John Osborn, Ph.D.

Principal Investigator

I was born near Detroit (Motor City) in Pontiac, Michigan, home of the Pontiac Motor Company. My entire extended family worked in the auto industry at a time when a college education was not required to live a good life.  We moved from the big city to the rural town of Holly, Michigan (population 4,000) when I was 15 years old where I struggled to fit in. That transition, combined with no thoughts about going to college, resulted in me graduating 4th from the bottom of my class. After high school I worked and traveled the country for two years. Eventually I became curious about college and enrolled at a local community college for one year (2 classes each semester). I realized I actually enjoyed learning and studying.   The following year I attended a satellite campus of the University of Michigan in Flint for another year where I got good enough grades to gain admittance to Michigan State University (MSU). I became the first person in my family to get a college degree when I graduated from MSU with a B.S. in physiology, 7 years after finishing high school.

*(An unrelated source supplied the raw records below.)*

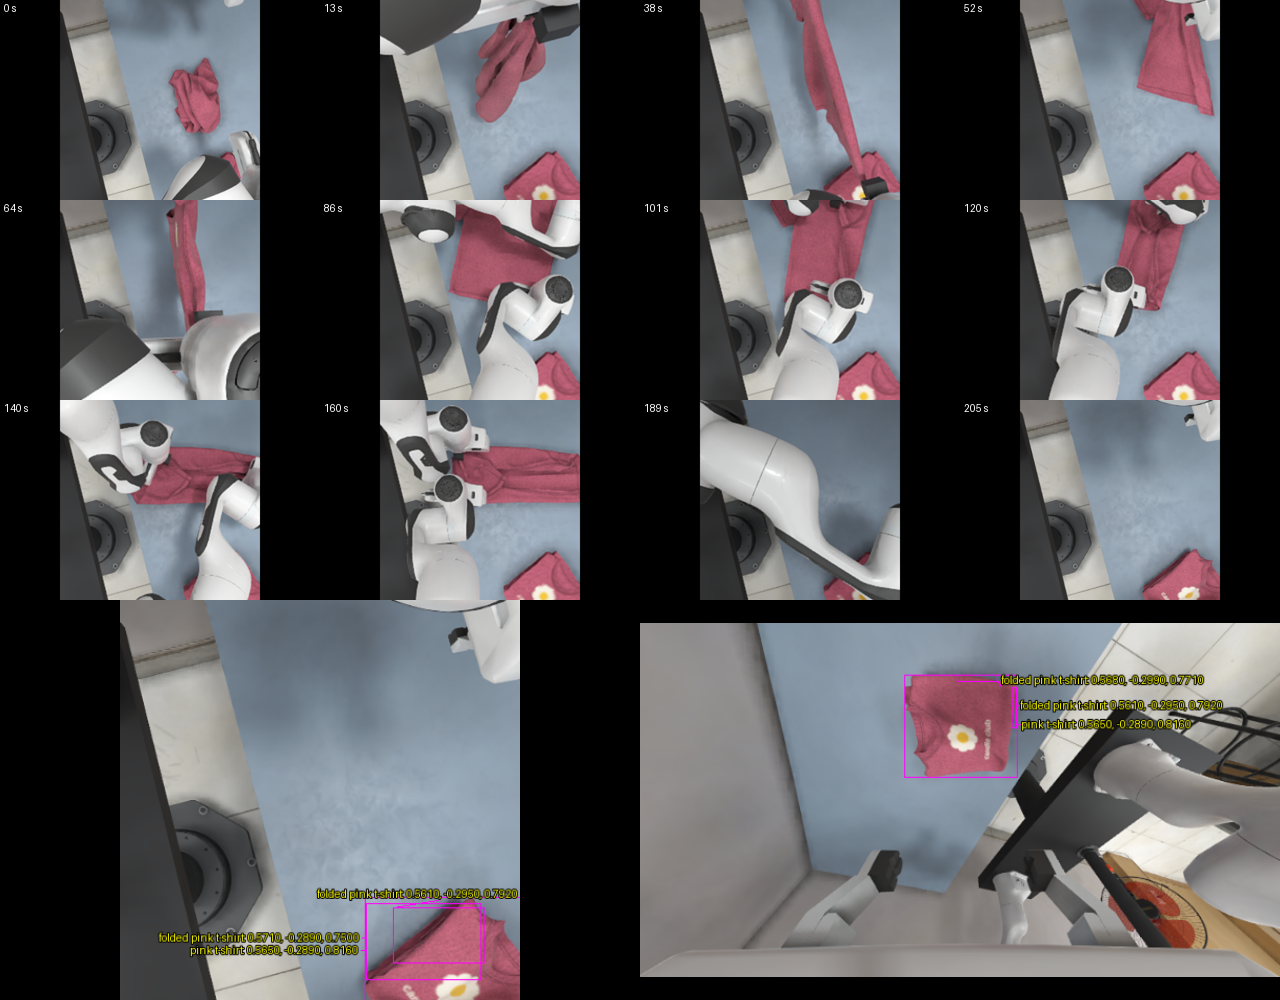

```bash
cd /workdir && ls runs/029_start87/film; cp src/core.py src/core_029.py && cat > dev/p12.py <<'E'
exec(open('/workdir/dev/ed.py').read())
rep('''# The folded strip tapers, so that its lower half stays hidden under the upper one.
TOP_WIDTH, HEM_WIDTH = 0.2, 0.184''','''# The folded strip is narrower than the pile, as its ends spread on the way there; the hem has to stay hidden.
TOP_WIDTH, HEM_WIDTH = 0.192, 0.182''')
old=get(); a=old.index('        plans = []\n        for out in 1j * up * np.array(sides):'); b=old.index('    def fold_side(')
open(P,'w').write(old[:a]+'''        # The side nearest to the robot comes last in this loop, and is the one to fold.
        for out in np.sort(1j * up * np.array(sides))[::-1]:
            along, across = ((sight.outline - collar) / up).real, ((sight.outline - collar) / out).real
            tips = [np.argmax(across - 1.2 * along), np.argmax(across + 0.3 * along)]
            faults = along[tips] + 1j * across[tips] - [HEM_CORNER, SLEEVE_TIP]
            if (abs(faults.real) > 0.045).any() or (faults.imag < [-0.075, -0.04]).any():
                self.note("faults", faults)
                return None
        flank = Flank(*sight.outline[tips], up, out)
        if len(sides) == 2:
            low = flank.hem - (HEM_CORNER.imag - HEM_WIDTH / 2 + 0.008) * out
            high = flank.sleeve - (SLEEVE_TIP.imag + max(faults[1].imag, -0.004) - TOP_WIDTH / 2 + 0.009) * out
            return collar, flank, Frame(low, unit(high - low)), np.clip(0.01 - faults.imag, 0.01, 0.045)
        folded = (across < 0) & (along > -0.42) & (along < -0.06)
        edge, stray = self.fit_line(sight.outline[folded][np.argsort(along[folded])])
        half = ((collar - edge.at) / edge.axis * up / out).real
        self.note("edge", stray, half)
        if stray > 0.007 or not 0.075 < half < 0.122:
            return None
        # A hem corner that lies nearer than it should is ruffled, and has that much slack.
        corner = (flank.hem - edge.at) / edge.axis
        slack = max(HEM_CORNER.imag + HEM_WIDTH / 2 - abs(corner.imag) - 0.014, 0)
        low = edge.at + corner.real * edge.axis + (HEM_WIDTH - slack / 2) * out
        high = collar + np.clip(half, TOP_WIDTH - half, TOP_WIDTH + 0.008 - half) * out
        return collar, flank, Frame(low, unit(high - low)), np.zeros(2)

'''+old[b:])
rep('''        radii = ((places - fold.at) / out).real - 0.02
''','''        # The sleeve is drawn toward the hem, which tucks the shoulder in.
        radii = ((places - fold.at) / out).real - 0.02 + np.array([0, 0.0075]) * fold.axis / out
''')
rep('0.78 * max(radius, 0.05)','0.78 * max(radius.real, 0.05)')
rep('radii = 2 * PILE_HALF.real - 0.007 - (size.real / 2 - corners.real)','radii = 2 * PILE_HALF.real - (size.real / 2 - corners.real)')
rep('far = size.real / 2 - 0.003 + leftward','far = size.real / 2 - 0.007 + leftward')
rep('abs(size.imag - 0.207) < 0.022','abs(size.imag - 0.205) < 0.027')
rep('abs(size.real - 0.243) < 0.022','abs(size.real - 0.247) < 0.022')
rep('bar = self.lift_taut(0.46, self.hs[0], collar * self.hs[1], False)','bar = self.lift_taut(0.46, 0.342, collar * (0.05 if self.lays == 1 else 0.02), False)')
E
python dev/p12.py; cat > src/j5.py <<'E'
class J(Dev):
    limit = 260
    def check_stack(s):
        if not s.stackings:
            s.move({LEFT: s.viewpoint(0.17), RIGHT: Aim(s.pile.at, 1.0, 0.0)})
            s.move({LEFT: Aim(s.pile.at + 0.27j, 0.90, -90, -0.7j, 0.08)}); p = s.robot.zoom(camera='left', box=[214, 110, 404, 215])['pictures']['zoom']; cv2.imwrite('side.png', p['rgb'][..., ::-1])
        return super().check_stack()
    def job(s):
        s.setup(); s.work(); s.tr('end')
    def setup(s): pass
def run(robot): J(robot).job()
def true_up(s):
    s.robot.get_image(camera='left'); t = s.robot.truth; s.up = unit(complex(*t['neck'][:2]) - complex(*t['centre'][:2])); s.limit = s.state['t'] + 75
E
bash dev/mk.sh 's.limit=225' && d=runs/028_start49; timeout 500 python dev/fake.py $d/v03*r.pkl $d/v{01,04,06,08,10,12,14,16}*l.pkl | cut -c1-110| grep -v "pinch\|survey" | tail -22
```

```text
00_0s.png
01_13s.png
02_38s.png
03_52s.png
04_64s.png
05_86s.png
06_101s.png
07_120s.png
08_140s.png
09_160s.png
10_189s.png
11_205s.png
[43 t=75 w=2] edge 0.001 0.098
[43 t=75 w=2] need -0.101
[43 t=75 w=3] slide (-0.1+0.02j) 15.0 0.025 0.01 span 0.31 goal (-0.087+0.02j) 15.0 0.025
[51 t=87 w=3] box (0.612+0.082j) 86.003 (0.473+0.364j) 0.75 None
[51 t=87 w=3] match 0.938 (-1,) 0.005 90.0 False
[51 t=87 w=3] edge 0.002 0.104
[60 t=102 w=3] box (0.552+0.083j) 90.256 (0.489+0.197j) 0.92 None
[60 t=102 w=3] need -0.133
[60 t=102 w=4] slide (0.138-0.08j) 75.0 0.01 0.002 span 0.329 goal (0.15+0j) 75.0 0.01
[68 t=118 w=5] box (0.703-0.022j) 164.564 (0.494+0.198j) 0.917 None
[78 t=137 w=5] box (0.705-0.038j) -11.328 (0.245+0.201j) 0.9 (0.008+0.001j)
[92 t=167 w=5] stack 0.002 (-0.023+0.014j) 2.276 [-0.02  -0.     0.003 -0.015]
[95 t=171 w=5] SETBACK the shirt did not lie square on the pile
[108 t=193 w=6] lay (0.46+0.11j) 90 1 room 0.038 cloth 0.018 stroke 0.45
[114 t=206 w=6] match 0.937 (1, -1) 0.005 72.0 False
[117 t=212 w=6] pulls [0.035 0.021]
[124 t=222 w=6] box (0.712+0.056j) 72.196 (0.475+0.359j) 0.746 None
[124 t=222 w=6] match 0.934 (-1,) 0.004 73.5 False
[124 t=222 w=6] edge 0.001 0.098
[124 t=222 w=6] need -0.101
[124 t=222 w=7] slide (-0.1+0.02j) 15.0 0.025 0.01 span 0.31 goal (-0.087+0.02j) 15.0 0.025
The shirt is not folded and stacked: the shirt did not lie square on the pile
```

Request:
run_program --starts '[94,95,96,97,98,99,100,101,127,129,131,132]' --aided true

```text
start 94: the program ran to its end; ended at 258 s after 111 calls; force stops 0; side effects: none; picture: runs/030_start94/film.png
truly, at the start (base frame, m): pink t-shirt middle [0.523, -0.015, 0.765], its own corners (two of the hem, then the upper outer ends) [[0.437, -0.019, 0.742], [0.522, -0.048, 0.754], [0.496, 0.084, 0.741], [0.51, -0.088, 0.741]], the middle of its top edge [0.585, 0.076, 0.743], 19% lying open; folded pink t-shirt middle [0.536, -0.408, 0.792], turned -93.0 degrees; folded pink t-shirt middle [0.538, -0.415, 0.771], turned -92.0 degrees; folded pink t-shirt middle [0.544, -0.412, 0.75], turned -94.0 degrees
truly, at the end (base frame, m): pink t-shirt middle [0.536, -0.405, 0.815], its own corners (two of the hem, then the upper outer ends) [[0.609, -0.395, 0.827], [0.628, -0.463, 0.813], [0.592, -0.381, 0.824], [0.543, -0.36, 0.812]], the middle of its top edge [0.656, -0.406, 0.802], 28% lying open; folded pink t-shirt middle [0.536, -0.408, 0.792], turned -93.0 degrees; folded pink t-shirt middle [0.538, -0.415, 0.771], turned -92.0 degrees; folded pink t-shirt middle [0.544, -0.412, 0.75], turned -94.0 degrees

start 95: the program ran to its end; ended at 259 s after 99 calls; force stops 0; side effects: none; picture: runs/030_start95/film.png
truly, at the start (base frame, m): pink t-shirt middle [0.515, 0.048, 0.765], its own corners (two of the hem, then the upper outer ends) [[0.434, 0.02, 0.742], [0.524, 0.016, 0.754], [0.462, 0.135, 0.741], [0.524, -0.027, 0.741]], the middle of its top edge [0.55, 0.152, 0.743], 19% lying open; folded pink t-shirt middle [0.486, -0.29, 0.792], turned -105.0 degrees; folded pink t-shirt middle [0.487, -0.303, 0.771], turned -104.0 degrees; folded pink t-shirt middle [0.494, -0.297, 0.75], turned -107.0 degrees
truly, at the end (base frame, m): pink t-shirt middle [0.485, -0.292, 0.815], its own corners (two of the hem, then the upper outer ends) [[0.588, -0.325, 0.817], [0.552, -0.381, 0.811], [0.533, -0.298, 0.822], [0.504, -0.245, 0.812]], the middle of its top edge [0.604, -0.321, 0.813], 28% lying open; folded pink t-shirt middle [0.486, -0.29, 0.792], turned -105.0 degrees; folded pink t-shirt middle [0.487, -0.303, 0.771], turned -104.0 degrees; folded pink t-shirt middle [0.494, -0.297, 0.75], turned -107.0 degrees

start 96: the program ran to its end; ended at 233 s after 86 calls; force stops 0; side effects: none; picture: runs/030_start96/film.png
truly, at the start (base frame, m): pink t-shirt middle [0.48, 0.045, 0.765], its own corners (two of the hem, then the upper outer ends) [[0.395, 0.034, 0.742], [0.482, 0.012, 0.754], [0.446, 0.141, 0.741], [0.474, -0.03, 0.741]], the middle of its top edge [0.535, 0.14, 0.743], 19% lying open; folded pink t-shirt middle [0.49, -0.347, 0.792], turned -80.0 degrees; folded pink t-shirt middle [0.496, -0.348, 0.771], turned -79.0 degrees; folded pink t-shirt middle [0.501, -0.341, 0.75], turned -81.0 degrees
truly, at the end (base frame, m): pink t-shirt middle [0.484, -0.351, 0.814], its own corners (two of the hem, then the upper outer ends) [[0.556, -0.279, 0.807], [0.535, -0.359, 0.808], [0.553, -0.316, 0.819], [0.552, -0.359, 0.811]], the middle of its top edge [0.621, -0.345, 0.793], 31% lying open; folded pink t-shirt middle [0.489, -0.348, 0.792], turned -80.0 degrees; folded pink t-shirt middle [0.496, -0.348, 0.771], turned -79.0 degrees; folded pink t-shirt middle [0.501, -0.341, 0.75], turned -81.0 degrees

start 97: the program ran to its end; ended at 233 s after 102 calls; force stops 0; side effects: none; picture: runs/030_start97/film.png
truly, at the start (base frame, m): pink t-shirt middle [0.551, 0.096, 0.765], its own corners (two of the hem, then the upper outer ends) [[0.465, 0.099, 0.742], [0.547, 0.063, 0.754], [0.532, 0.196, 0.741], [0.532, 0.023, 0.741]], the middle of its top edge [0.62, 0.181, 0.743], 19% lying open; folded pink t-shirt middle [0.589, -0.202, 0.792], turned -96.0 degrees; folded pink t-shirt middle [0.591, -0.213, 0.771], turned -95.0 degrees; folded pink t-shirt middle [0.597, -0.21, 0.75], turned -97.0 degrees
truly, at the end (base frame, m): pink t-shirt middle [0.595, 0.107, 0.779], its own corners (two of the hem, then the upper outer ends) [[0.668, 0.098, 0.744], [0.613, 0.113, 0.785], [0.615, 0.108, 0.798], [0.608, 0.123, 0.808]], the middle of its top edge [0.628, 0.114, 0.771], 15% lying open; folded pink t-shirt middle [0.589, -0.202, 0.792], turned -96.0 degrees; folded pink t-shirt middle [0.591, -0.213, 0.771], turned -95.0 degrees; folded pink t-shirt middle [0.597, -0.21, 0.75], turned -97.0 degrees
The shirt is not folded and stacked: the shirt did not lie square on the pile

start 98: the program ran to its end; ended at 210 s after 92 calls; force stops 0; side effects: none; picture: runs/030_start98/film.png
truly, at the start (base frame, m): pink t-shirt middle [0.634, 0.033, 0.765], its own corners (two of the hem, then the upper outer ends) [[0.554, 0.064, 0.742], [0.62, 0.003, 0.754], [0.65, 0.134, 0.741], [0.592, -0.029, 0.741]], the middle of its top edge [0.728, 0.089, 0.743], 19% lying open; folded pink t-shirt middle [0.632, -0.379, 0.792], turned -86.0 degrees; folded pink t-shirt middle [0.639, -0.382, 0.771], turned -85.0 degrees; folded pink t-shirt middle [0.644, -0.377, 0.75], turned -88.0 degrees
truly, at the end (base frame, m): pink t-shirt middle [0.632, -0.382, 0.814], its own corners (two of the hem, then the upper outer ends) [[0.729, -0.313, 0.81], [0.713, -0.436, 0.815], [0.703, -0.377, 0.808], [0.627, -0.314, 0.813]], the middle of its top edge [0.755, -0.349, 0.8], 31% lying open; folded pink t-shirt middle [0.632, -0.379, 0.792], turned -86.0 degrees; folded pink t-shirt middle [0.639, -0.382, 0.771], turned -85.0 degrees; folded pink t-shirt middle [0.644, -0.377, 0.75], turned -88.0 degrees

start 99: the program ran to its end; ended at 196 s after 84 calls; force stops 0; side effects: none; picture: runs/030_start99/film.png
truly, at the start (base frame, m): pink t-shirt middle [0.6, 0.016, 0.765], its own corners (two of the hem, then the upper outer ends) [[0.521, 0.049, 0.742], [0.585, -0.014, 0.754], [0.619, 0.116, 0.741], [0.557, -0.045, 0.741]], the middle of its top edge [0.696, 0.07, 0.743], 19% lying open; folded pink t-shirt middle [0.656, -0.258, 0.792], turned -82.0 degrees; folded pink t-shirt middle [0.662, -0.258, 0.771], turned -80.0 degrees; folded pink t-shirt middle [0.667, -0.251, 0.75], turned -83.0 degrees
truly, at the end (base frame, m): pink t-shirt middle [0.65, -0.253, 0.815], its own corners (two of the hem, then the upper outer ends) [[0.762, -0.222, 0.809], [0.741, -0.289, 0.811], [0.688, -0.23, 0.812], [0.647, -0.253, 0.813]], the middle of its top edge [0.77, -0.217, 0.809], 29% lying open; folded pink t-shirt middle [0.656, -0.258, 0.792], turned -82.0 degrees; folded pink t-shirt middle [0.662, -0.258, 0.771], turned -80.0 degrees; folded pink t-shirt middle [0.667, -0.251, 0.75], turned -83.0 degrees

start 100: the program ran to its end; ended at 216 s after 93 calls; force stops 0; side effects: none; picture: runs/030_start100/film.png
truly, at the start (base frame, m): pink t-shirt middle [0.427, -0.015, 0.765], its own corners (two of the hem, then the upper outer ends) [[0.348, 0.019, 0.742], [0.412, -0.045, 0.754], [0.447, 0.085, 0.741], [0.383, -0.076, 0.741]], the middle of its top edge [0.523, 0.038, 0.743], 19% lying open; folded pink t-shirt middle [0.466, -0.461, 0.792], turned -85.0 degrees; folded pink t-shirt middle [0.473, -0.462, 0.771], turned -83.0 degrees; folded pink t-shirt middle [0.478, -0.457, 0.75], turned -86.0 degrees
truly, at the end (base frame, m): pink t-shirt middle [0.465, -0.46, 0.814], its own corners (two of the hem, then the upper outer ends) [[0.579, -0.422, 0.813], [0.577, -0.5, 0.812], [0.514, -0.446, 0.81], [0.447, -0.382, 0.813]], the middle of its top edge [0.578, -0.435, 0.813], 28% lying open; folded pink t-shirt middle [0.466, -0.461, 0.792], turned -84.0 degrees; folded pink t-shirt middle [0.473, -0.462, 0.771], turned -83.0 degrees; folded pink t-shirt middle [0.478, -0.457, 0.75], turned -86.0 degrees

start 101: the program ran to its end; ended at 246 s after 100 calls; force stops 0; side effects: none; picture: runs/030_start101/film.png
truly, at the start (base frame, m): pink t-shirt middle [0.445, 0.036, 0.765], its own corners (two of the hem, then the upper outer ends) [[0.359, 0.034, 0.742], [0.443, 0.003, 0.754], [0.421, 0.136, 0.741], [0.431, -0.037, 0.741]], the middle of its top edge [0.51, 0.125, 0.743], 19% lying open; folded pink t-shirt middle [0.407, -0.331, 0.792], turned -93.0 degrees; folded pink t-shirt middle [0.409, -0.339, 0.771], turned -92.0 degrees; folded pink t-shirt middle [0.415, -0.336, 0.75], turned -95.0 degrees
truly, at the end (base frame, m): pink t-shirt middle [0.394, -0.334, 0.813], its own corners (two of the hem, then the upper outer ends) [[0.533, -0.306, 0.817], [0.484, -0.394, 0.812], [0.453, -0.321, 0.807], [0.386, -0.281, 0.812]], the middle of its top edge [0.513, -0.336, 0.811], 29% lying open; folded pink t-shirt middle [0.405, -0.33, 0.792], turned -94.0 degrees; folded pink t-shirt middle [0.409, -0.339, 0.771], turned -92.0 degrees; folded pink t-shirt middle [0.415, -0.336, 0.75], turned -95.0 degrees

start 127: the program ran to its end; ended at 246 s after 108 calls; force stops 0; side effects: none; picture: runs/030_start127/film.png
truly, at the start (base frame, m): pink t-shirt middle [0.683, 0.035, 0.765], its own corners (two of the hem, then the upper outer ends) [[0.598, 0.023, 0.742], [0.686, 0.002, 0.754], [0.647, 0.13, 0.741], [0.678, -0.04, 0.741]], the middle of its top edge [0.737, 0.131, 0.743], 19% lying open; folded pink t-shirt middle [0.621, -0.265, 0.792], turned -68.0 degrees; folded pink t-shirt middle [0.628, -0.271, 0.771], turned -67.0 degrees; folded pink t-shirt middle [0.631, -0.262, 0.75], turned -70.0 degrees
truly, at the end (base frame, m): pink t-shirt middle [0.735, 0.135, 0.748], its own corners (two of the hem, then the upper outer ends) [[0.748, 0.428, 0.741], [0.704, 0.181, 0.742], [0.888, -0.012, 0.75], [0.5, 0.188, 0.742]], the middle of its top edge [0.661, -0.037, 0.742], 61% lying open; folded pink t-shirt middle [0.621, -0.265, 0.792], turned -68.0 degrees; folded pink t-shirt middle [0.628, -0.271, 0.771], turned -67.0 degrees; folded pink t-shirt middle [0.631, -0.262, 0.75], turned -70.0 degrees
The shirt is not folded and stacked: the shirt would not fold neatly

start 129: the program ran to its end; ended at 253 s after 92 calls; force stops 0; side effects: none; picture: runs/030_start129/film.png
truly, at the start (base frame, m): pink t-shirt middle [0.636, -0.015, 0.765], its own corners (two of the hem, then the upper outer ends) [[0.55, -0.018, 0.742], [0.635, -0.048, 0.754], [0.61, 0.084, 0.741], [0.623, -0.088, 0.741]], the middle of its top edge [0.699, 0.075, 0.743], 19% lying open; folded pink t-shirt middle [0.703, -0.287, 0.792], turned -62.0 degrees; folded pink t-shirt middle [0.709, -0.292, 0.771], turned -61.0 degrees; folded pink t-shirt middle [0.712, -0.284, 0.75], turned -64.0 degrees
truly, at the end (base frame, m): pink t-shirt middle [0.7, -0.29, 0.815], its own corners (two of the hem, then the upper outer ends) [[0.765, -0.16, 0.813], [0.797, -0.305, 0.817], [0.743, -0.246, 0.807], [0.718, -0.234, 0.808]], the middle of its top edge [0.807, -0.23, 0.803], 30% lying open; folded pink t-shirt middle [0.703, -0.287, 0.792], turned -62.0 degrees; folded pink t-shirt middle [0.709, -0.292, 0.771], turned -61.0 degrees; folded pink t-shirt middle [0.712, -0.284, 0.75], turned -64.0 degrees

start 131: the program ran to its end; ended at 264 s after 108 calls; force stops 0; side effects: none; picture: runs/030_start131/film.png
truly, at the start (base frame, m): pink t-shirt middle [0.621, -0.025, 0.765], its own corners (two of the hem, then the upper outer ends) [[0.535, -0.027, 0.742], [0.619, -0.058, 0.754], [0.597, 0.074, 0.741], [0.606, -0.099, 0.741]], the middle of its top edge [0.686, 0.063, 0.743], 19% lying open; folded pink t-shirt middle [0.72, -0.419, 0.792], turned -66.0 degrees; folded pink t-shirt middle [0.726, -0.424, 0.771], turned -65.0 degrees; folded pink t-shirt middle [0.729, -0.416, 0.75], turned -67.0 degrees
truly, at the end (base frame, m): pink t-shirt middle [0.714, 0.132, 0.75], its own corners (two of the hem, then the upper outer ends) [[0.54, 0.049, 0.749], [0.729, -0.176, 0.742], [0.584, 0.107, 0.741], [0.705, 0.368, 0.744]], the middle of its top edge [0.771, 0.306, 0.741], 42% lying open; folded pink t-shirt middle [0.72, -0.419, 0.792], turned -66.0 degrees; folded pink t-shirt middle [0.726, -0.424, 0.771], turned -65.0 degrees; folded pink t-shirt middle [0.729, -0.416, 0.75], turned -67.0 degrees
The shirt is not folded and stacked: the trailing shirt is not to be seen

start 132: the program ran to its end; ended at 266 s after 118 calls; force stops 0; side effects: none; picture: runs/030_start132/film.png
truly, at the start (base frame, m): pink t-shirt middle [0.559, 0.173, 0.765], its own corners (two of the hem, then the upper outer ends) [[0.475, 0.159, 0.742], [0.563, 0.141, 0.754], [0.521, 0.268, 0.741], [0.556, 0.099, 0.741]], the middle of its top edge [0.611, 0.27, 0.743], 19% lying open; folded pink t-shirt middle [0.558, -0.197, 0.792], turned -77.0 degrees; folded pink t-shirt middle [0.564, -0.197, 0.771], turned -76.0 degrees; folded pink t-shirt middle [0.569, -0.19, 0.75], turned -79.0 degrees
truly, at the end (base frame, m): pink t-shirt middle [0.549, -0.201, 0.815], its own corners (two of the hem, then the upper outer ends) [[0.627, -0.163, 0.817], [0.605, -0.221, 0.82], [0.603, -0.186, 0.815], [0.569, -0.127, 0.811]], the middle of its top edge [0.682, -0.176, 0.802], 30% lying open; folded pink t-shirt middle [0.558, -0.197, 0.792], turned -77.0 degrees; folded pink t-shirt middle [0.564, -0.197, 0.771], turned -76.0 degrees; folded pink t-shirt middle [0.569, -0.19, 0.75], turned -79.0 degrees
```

As a poor student at MSU, I needed to earn money. Divine intervention struck. I landed a job as a student technician in the laboratory of new faculty member in the Department of Pharmacology, Dr. Gregory Fink. The course of my life was changed forever. At the time Dr. Fink was in the early stages his career. Little did I know he would become regarded as an international leader in the study of the brain and hypertension. I instantly became obsessed with the subject and spent as much time in the lab as I could. Towards the end of my undergraduate studies, Dr. Fink recommended I consider going for a PhD in physiology, something that I never considered as a possibility. I applied to several programs in the Midwest. Divine intervention struck again. I was accepted at the Medical College of Wisconsin where the world-renowned physiologist Allen W. Cowley, Jr. had just become the new Chair of the Department of Physiology. As an undergraduate student I had read many publications of Dr. Cowley’s.  I was thrilled to join his group. My thesis research focused on understanding how the hormone, vasopressin, modulates the activity of the sympathetic nervous system. Upon completion of my PhD, I wanted to continue studies investigating how the brain regulated the circulation. Divine intervention struck yet again. Through a series of random connections, I was blessed to join the laboratory of Dr. Lawrence Schramm in the Department of Biomedical Engineering at Johns Hopkins School of Medicine. Dr. Schramm was (and still is) highly regarded as a world leader in autonomic neuroscience.  In Dr. Schramm’s laboratory I studied the role of spinal neural circuits in the regulation of sympathetic activity. While at Hopkins I successfully competed for my first grant from the National Institutes of Health as an independent investigator “Arterial Pressure in Paraplegia: Role of Spinal Systems".

I subsequently joined the faculty of the University of Minnesota in 1988.  In 2002 I had the honor of being named the “Marvin and Hadassah Bacaner Endowed Chair in Cardiovascular Physiology”. Dr. Bacaner conducted pioneering studies at the University of Minnesota investigating how overactivity of the sympathetic nervous system contributes to cardiac disease.

I have been fortunate to work alongside numerous highly talented trainees and scientists in my laboratory over the years. I continue to interact and collaborate with my mentors, Drs. Fink, Cowley and Schramm to this day. I’m just as excited today about the research we are doing today as I was when I first walked into Dr. Finks lab as an undergraduate student.  Maybe even more so. The moral of this story is - follow your passion and learn all you can from your mentors. All good things will flow from there.